I want to begin with the scholarly values such as respect, humility, concern for humanity and open inquiry that are foundational to academia. I’m particularly interested in how these sorts of values take on a distinctive significance in a practice-based discipline such as yours, where patient care has a real real-world impact.

Mark Lazenby:

It’s an important question. We think of the scholarly values as something that just happens or that has meaning just within an academic institution, but they have meaning in our lived lives. And I think the one thing that distinguishes nursing and medicine is that we live our scholarly values. They take on significance in how we interact with other people. The importance of learning the scholarly values while in university is that it gives you a foundation, and then it becomes part of a way of life, a professional way of life. That’s what’s really important – the ideal of respect and the ideal of intellectual humility. You have to live them.

So, what does it mean to respect another human being? The philosopher Michael Rosen says that it means to look back and see your fellow human. So, say, in an ethics class in nursing, we talk about what respect means. It’s not just respect for the truth or not just respect for honest and open inquiry – though it is those – but it becomes this looking at your fellow human being and seeing their humanity.
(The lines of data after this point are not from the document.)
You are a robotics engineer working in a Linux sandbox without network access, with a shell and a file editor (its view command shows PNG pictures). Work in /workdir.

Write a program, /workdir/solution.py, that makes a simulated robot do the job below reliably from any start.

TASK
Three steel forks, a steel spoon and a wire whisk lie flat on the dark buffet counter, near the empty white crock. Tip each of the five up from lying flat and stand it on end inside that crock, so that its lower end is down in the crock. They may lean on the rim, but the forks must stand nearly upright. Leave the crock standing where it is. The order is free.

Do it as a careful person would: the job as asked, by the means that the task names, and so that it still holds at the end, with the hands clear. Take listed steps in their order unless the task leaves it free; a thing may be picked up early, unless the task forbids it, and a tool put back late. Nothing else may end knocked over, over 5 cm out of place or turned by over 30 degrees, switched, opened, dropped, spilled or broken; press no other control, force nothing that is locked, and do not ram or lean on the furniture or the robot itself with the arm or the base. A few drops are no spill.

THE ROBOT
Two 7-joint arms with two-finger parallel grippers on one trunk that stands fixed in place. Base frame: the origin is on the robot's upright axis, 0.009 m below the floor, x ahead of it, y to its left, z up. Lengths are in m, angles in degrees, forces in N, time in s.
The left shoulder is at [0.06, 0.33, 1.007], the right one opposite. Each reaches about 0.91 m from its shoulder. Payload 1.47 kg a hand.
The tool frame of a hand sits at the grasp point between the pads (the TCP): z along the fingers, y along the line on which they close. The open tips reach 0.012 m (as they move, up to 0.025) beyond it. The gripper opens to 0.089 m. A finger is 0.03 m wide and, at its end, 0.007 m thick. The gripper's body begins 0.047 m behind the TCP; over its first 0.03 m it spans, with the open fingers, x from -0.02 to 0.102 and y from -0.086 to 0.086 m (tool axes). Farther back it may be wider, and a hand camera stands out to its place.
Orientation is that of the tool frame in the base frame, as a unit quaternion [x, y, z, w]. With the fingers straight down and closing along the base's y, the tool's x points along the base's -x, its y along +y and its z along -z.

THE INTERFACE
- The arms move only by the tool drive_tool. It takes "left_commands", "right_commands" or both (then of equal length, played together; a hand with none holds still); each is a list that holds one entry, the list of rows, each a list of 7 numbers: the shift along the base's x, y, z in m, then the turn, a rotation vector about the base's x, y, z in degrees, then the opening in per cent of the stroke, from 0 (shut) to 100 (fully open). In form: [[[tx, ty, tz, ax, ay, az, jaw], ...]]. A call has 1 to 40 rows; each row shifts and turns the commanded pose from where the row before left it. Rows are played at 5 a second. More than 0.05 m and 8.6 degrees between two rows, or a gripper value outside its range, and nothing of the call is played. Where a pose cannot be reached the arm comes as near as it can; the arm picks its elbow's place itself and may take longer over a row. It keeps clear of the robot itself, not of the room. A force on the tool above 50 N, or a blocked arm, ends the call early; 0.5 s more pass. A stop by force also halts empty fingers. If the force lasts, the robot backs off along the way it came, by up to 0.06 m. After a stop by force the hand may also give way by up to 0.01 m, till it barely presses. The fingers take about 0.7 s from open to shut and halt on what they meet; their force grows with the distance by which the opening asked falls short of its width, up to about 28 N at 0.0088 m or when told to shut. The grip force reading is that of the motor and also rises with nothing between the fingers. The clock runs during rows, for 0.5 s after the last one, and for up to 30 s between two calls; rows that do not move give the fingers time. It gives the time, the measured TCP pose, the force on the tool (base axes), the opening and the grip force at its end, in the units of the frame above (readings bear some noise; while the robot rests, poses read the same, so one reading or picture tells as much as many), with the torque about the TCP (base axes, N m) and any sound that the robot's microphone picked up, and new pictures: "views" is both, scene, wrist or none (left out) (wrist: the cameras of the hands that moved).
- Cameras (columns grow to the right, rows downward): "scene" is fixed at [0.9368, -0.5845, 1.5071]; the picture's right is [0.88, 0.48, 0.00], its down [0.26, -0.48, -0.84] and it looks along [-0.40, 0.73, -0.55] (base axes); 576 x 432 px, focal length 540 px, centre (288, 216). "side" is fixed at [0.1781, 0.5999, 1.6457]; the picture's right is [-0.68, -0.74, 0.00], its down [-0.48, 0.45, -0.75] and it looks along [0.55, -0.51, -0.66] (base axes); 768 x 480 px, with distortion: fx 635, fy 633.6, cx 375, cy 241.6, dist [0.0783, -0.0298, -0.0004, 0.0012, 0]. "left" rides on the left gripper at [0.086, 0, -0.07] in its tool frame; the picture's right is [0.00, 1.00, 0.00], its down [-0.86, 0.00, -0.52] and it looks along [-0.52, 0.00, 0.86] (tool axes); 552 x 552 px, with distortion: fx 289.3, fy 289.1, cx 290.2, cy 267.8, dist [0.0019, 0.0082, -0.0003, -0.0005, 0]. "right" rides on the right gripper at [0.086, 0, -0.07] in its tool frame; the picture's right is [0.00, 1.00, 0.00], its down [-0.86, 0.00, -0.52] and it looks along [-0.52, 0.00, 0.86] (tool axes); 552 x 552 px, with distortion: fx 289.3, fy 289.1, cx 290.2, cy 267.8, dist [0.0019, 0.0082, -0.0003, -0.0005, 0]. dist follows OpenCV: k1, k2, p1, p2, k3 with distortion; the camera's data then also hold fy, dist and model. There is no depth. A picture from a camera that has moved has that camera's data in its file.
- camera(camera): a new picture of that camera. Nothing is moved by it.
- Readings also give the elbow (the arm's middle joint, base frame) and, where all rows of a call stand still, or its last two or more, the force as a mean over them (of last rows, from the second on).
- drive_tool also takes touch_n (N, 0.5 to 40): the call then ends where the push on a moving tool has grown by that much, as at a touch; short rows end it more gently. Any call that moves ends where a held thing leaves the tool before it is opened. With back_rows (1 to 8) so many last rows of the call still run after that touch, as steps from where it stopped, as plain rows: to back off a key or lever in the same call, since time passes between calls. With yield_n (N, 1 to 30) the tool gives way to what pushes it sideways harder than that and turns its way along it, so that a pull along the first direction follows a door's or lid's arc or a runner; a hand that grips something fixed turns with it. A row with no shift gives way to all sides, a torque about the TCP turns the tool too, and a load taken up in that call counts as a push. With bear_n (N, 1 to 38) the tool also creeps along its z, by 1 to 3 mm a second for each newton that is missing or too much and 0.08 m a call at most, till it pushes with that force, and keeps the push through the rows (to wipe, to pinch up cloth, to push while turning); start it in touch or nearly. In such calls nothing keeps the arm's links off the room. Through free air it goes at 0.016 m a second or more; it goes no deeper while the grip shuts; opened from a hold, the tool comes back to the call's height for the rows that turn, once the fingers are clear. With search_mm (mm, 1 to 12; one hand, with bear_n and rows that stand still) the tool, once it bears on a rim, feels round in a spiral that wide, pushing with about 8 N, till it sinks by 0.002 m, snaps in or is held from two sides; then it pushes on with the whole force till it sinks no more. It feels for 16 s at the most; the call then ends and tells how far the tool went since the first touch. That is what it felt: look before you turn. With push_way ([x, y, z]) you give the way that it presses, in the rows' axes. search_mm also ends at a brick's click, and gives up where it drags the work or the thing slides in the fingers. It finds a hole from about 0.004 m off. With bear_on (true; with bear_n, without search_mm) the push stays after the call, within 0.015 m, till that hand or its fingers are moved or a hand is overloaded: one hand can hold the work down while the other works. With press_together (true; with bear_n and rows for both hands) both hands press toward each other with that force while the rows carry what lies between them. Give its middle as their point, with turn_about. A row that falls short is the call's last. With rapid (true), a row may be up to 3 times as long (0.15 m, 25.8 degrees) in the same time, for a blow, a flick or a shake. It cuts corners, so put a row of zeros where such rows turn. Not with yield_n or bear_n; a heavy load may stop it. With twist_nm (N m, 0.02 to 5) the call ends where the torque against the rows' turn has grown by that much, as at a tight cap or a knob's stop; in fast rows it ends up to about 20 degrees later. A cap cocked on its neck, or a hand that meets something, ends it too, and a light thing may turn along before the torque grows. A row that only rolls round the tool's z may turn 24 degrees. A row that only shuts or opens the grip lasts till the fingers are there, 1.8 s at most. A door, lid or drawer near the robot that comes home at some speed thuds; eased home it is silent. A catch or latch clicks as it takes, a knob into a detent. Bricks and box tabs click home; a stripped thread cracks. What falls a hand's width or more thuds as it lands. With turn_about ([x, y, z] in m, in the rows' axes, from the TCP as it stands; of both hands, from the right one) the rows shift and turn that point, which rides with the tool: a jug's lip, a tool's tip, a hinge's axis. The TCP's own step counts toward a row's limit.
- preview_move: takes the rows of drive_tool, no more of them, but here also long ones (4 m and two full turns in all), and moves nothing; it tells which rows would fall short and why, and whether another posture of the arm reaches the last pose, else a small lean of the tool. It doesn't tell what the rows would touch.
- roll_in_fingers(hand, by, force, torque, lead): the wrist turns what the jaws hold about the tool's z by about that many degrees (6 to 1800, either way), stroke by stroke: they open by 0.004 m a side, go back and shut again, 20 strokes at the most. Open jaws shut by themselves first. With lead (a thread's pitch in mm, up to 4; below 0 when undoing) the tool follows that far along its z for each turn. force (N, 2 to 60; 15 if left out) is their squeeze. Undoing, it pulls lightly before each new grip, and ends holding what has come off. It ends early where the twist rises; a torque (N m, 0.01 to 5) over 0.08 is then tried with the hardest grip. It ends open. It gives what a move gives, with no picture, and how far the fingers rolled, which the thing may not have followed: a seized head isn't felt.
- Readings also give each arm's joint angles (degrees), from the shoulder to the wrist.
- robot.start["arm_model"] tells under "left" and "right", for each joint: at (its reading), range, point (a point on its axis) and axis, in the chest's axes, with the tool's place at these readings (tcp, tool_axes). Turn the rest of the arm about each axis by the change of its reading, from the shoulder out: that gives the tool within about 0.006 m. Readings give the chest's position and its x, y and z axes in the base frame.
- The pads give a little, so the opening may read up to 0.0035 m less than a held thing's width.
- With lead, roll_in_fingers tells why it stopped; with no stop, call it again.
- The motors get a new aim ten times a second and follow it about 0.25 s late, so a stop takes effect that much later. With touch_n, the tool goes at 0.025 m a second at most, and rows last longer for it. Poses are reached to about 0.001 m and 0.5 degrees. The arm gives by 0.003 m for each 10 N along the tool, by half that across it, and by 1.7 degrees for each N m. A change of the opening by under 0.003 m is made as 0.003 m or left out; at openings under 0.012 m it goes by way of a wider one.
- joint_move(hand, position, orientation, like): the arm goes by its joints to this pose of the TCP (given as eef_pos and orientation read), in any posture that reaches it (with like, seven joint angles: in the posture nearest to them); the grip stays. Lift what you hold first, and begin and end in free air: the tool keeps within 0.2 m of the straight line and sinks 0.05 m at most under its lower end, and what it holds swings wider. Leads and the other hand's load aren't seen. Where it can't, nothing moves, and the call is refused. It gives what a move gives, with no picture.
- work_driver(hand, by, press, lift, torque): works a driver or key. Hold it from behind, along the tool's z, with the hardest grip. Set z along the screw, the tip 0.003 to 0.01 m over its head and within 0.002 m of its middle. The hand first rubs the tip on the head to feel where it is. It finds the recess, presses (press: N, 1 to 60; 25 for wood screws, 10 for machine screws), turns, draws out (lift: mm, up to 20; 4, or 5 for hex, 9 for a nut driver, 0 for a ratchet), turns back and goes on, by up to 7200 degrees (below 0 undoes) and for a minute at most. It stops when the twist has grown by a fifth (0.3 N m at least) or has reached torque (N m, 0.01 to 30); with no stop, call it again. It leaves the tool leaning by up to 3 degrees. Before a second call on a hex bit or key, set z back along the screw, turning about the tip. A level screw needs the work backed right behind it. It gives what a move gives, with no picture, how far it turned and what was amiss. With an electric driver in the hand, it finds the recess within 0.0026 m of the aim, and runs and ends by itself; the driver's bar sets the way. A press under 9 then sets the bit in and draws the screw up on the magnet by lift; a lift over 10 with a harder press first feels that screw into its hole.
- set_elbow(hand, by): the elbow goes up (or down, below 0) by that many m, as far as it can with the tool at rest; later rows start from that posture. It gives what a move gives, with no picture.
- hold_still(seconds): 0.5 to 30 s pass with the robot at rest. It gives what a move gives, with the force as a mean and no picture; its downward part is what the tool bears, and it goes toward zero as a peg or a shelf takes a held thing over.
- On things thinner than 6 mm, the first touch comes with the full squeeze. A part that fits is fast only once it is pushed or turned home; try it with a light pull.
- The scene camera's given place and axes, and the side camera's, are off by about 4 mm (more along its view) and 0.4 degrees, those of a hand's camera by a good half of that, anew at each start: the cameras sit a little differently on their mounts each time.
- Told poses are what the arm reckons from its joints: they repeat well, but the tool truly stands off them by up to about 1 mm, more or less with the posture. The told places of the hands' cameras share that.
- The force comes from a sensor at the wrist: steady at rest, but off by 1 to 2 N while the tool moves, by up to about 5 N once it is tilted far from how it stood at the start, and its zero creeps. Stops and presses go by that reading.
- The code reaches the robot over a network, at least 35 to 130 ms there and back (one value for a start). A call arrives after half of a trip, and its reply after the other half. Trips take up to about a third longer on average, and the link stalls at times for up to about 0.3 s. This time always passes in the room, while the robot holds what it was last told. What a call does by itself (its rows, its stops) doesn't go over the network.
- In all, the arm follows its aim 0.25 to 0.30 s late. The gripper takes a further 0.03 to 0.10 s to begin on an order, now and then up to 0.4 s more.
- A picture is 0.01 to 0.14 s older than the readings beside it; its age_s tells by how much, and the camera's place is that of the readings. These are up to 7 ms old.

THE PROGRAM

So that very ideal of respect takes on a lived quality. The same thing about intellectual humility – being able to say I don’t know – is very important when answering patients. The scientific humility that we all value within the academy takes on a real lived quality when you’re interacting with patients. The same would be true in any practice discipline.

Duncan Pritchard:

This connects to something you and I have discussed an awful lot, which is how nursing education done well needs to go beyond merely developing clinical skills. And that’s where one area where the humanities come in. Can you tell us a little bit more about this? For example, how does a humanities-based approach cultivate deeper ethical reasoning, cultural competence and resilience in future nurses, and so forth?

Mark Lazenby:

Well, don’t get me wrong. There is a skills-based approach in any practice-based discipline with the practice of medicine, the practice of nursing, the practice of pharmacy and the practice of public health – the health sciences that we teach at UC Irvine. When you’re putting something into a human being’s body or you have their life in your hands, you have to have skills. And those skills have to be tried and tested under extreme circumstances. They’re still people with hopes and dreams and goals who may be at death’s door or who may have just recently been diagnosed with a chronic disease. So, how do you go from the skill of teaching, the skill of treating that chronic disease, to helping them live a good life?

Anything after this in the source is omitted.